К островам Зеленого Мыса танкер «Пассат» подошел вовремя. В пятнадцать тридцать пять вахтенный помощник капитана, степенный и неторопливый Степан Федорович Волошин, постучал в каюту капитана. Таращась в полумрак капитанского жилья — шторы на окнах были опущены, — он доложил, что локатор зацепился за горы острова Боавишта. И что ход танкера по распоряжению старпома, который находится в рубке, снижен до среднего. Через тридцать-сорок минут они будут в точке рандеву. Бубин поддерживает постоянную связь с «Сан-Себастьяном».
— Иди, — отозвался капитан и медленно, словно боясь что-то сшелохнуть в своей голове, сел в койке: — Боцмана и Куликова в рубку.

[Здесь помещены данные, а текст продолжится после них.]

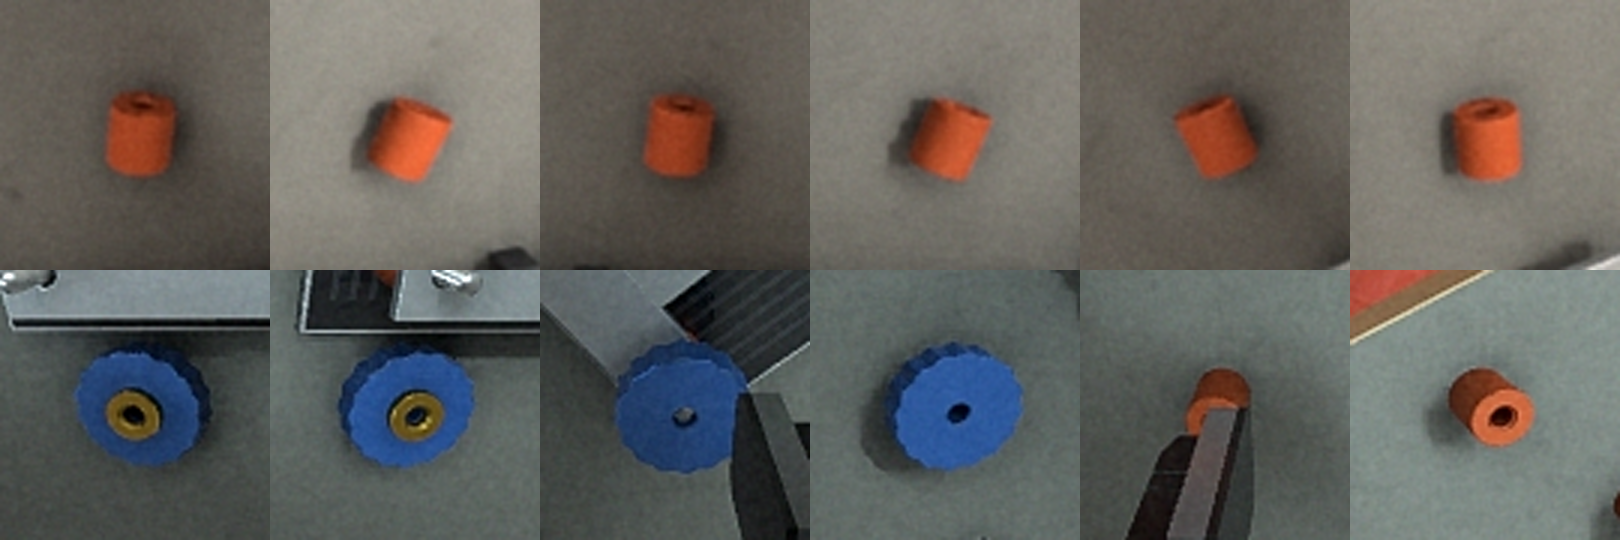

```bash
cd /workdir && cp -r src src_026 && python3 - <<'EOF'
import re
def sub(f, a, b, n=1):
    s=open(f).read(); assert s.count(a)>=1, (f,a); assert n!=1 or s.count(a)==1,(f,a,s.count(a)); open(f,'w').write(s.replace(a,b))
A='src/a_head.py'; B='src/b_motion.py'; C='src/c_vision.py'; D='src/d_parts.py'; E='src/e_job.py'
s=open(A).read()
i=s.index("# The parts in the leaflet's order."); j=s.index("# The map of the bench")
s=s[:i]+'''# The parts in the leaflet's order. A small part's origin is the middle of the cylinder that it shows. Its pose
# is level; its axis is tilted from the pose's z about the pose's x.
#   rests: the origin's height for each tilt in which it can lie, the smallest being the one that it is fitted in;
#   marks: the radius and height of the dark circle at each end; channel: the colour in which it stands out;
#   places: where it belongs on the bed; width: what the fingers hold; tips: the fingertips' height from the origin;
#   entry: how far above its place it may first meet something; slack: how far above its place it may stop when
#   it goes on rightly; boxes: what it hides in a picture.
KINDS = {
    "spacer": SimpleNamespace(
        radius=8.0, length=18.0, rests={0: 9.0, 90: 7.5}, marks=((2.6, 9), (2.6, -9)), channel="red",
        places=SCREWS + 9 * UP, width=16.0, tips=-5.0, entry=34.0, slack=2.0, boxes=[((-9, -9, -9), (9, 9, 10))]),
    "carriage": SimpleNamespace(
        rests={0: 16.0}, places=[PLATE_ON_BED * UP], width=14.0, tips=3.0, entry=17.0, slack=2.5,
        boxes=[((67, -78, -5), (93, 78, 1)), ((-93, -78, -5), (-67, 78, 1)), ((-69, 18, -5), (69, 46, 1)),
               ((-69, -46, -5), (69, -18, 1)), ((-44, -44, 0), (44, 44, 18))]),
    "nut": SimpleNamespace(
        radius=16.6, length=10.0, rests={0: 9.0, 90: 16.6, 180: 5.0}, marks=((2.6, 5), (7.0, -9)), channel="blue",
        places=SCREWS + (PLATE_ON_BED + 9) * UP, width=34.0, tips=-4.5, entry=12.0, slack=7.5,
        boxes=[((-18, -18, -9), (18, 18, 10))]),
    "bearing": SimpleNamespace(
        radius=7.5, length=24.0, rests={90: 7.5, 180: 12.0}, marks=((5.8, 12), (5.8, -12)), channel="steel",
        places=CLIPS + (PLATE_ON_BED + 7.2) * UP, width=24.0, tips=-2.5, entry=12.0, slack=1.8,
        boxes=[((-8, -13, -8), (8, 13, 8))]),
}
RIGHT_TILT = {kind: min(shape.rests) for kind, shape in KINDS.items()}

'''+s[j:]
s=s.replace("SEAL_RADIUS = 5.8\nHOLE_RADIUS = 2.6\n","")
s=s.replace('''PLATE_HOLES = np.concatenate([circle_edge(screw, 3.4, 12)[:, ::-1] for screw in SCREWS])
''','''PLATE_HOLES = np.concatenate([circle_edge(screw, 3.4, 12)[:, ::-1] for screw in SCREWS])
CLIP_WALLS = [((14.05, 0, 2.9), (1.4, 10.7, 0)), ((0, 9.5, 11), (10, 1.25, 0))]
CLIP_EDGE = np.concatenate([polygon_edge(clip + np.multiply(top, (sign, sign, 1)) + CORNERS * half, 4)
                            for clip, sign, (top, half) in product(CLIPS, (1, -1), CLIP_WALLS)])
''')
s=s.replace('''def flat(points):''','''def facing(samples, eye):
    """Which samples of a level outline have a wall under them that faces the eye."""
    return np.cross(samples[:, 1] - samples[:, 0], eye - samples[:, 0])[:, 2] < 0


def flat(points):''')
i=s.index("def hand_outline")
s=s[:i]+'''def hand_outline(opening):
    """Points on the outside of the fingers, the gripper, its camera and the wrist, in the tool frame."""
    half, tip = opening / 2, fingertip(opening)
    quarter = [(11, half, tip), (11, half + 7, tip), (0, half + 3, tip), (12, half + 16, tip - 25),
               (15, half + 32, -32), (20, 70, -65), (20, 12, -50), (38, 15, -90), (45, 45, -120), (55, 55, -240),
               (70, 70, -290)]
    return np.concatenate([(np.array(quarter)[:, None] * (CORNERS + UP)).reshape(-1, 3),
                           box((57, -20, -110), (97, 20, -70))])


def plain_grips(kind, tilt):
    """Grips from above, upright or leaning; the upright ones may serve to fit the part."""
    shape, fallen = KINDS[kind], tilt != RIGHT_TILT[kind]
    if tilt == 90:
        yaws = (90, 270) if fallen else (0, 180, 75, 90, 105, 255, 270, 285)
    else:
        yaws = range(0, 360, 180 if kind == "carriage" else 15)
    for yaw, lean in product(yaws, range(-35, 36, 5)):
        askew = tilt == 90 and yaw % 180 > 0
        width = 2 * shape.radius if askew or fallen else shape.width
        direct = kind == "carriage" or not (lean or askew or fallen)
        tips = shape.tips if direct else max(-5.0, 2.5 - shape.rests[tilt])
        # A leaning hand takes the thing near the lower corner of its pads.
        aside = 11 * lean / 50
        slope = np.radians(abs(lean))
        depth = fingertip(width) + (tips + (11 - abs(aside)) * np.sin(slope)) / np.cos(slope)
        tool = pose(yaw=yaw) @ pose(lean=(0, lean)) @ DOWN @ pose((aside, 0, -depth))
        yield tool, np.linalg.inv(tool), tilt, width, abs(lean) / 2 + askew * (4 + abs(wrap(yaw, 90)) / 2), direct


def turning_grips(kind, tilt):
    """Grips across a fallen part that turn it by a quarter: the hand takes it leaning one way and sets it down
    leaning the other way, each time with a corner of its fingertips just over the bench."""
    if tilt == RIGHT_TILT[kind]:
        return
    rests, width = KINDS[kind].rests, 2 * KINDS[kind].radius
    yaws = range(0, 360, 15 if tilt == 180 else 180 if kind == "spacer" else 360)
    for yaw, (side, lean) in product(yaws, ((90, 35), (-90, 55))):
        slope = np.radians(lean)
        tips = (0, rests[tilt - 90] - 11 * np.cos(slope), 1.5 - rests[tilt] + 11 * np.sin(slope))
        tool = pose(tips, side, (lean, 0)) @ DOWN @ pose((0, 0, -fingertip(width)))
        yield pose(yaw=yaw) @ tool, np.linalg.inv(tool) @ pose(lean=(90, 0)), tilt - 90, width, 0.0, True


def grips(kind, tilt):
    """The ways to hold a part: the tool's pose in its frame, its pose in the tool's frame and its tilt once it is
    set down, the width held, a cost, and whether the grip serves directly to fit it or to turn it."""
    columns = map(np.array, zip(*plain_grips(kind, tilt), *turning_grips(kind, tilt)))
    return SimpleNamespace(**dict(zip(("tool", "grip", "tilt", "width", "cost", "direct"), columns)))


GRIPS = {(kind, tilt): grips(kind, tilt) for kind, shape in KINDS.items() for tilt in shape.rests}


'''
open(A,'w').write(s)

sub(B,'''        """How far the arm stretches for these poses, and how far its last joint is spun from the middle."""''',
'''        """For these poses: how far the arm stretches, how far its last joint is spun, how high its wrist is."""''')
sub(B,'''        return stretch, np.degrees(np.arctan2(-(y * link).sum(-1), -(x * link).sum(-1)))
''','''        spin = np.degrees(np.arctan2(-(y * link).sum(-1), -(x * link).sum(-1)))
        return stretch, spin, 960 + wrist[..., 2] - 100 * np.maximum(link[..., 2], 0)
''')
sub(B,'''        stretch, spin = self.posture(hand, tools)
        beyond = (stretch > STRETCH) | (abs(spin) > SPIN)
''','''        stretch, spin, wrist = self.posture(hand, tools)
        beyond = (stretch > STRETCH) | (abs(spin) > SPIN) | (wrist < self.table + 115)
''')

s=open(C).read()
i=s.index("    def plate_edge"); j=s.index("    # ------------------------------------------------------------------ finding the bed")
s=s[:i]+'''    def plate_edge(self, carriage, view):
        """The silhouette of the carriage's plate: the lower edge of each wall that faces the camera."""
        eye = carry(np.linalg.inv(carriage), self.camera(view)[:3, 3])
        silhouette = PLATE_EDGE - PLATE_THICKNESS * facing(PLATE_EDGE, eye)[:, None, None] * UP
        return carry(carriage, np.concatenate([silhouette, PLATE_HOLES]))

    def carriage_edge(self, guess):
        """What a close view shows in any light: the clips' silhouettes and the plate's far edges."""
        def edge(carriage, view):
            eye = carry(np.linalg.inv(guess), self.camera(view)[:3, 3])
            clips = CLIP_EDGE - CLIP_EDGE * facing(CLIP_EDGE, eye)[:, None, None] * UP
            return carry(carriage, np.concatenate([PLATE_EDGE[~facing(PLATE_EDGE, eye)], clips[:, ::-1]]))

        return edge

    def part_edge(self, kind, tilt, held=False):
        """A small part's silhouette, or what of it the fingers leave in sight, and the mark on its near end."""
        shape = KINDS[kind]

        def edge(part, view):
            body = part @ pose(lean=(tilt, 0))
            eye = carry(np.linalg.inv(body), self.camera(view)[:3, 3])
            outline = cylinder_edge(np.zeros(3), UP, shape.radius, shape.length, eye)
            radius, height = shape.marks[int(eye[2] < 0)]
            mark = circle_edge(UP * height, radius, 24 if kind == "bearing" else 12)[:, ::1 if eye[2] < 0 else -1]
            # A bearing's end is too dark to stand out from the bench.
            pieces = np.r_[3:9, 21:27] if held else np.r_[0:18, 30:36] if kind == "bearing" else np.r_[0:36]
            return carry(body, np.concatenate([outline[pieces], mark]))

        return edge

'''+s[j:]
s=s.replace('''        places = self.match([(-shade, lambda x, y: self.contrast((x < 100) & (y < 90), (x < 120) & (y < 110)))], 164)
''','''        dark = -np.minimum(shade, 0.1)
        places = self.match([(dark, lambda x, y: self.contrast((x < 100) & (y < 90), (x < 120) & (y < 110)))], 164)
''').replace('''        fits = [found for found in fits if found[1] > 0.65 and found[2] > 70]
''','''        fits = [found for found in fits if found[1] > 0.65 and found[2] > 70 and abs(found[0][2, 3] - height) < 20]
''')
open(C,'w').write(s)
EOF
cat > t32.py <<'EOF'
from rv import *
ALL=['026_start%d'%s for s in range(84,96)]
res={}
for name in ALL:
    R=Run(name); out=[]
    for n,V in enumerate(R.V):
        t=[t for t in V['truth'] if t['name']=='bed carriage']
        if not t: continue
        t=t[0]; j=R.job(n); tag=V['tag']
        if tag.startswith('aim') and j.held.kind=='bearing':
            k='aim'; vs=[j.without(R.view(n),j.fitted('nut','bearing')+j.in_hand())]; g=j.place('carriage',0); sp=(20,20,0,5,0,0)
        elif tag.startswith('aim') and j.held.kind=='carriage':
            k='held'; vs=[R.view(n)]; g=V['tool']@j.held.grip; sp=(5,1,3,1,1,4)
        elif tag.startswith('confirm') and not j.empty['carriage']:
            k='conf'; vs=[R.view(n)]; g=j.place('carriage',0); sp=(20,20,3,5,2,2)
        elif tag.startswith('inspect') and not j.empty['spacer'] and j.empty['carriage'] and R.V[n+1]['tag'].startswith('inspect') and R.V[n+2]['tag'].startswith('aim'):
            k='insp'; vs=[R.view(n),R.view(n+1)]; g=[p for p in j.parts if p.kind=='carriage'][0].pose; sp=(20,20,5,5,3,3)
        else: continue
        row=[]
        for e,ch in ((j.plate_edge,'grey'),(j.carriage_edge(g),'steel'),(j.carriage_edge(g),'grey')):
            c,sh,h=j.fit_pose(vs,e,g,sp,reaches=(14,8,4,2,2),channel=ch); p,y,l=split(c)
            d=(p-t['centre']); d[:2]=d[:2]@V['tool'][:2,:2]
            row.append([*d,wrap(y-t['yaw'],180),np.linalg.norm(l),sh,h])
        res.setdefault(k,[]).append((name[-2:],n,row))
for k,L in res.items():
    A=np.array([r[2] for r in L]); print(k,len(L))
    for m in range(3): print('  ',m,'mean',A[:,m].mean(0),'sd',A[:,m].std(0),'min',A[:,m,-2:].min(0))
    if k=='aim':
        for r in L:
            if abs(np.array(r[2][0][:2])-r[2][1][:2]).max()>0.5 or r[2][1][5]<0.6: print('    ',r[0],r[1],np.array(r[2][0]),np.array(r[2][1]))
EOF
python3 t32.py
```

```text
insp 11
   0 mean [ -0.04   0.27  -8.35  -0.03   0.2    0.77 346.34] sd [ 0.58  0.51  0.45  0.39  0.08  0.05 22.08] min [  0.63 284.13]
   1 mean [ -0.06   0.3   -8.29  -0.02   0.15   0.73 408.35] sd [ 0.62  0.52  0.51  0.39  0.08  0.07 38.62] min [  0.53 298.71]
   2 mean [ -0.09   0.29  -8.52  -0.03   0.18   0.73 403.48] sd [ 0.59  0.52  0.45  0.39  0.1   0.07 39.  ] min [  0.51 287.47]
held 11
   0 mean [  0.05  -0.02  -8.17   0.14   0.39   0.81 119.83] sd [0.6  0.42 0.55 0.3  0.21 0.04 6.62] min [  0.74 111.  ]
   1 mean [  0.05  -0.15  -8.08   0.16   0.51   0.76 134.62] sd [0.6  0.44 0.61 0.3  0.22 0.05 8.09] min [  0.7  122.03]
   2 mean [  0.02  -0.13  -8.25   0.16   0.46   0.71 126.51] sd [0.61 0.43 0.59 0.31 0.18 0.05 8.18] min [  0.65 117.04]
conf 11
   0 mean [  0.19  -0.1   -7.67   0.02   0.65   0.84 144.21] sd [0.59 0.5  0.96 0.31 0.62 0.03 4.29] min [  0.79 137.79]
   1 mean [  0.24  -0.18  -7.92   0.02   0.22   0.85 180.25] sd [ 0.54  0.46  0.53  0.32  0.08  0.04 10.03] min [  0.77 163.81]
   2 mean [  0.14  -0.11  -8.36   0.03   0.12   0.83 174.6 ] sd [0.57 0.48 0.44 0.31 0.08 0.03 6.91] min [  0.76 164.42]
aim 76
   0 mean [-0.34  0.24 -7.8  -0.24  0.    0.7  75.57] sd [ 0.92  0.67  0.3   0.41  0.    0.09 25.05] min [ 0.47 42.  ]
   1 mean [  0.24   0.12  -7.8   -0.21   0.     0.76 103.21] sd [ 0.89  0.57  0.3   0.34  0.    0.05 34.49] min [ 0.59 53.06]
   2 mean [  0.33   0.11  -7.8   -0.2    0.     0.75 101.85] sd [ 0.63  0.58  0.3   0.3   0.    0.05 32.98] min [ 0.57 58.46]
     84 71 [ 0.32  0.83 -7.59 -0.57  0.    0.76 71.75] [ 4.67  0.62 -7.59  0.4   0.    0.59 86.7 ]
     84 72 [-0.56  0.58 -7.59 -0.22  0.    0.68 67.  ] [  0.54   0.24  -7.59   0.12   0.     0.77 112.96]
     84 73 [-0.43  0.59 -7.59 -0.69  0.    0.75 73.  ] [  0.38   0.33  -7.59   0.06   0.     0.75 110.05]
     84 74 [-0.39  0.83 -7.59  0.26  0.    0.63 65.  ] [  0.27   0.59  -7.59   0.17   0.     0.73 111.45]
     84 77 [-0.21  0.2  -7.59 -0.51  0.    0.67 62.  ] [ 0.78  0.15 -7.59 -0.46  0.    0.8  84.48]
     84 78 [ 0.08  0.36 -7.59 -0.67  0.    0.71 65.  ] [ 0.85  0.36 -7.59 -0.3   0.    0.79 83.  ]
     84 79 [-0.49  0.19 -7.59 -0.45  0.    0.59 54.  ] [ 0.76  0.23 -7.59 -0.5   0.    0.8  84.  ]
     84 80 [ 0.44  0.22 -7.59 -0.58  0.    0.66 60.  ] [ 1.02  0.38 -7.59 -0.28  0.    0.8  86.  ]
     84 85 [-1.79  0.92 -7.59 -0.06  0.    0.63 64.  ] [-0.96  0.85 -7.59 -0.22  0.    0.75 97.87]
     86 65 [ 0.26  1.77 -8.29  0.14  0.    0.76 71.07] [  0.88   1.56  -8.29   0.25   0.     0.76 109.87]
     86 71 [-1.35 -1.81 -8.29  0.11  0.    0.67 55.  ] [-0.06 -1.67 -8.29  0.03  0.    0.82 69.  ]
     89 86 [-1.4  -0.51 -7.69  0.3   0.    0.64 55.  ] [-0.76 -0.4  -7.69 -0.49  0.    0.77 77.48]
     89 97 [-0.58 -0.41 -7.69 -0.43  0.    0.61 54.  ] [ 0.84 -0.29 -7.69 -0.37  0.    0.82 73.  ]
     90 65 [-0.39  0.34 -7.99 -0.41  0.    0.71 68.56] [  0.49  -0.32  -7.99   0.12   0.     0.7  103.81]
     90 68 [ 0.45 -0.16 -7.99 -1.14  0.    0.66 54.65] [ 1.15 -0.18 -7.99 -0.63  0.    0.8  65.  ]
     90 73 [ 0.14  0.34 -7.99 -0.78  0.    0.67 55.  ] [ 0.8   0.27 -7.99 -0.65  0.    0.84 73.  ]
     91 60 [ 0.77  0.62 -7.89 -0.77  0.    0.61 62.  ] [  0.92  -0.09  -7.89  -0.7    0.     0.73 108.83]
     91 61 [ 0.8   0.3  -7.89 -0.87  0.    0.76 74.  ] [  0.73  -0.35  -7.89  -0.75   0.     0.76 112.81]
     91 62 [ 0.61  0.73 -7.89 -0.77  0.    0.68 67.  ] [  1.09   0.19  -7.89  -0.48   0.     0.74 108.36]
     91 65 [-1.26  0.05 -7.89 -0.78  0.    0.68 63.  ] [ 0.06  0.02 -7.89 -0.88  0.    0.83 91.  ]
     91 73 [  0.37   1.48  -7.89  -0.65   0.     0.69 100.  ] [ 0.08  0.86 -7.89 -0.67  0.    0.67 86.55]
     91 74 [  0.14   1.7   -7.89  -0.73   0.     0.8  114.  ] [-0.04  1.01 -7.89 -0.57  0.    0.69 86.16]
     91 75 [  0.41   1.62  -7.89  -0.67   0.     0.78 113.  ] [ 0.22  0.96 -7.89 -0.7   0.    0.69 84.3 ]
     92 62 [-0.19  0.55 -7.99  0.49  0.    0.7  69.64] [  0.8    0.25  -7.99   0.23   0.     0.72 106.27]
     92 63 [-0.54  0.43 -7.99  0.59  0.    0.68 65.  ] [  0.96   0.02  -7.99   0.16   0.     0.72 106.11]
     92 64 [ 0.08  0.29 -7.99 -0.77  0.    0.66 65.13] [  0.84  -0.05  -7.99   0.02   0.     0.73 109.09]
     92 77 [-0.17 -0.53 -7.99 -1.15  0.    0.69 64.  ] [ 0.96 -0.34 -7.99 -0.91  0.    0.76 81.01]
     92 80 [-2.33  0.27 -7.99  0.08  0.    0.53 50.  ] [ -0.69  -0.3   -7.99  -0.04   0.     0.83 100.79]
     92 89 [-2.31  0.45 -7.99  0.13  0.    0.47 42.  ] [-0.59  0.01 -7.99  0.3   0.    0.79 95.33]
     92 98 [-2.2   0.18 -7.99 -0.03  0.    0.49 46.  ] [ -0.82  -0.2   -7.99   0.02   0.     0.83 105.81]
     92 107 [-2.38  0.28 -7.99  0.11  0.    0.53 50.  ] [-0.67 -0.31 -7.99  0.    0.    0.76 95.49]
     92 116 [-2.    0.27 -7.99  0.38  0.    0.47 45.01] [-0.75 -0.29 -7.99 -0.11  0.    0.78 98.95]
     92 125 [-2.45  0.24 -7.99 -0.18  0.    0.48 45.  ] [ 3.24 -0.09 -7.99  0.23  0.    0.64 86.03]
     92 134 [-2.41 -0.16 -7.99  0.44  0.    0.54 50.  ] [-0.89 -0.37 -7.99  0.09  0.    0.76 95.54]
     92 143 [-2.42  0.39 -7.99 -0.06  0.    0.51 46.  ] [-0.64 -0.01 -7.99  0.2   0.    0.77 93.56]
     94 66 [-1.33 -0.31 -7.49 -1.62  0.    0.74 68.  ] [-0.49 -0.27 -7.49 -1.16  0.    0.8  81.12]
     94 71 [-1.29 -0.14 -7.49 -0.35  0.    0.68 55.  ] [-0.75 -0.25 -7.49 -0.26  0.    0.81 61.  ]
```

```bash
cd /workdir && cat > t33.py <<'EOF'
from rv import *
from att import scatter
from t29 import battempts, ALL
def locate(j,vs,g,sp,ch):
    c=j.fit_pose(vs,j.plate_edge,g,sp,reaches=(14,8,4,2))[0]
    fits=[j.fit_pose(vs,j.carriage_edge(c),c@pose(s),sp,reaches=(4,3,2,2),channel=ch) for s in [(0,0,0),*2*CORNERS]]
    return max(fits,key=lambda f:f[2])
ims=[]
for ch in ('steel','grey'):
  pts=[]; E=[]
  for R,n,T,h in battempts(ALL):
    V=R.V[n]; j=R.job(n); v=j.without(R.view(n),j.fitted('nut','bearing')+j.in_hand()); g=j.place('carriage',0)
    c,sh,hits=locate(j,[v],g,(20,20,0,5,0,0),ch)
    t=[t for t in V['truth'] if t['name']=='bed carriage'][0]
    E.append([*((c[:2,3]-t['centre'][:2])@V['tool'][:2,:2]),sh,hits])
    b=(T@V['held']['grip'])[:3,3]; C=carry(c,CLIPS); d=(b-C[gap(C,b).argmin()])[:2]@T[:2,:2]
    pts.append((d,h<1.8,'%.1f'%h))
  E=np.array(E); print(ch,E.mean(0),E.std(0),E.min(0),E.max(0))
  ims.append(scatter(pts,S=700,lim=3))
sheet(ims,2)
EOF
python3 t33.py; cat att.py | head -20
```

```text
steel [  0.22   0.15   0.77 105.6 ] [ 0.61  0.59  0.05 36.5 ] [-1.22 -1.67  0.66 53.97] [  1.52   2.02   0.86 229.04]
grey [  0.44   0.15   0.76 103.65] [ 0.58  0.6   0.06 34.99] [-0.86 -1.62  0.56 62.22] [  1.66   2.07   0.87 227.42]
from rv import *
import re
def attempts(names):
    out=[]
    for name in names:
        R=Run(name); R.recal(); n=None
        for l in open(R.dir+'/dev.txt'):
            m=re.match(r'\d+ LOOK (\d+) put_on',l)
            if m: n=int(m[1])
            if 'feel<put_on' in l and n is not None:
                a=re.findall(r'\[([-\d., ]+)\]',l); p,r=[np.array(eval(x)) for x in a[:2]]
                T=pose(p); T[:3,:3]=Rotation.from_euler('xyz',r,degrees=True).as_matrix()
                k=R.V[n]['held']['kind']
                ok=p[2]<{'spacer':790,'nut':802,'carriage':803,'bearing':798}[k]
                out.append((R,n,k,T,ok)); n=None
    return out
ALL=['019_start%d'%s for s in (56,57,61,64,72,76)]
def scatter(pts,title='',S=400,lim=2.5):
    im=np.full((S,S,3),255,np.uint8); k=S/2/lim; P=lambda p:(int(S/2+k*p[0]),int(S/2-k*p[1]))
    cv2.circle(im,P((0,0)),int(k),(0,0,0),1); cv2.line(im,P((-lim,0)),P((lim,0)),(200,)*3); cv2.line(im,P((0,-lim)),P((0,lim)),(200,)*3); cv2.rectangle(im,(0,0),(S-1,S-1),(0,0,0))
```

— Куликова? — помедлив немного, переспросил Волошин. Он понимал, для чего нужен боцман, но зачем капитану Куликов? — Вы сказали...
— Пускай побудет с нами. Идите.
— Вместе с нами? — опять переспросил Волошин. — Ну да. Хорошо.
Он опять вздохнул, прикрыл дверь и отчего-то на цыпочках направился в рубку. Сообщил Русову о приказе капитана, вызвал и того и другого по судовому радио. Дверь из ходовой рубки в коридор была распахнута, и было слышно, как Бубин переговаривался по радиотелефону с «бразильцем». Послышались шаги, и показался капитан. Горин шел плавно, будто держал на голове сосуд, наполненный водой.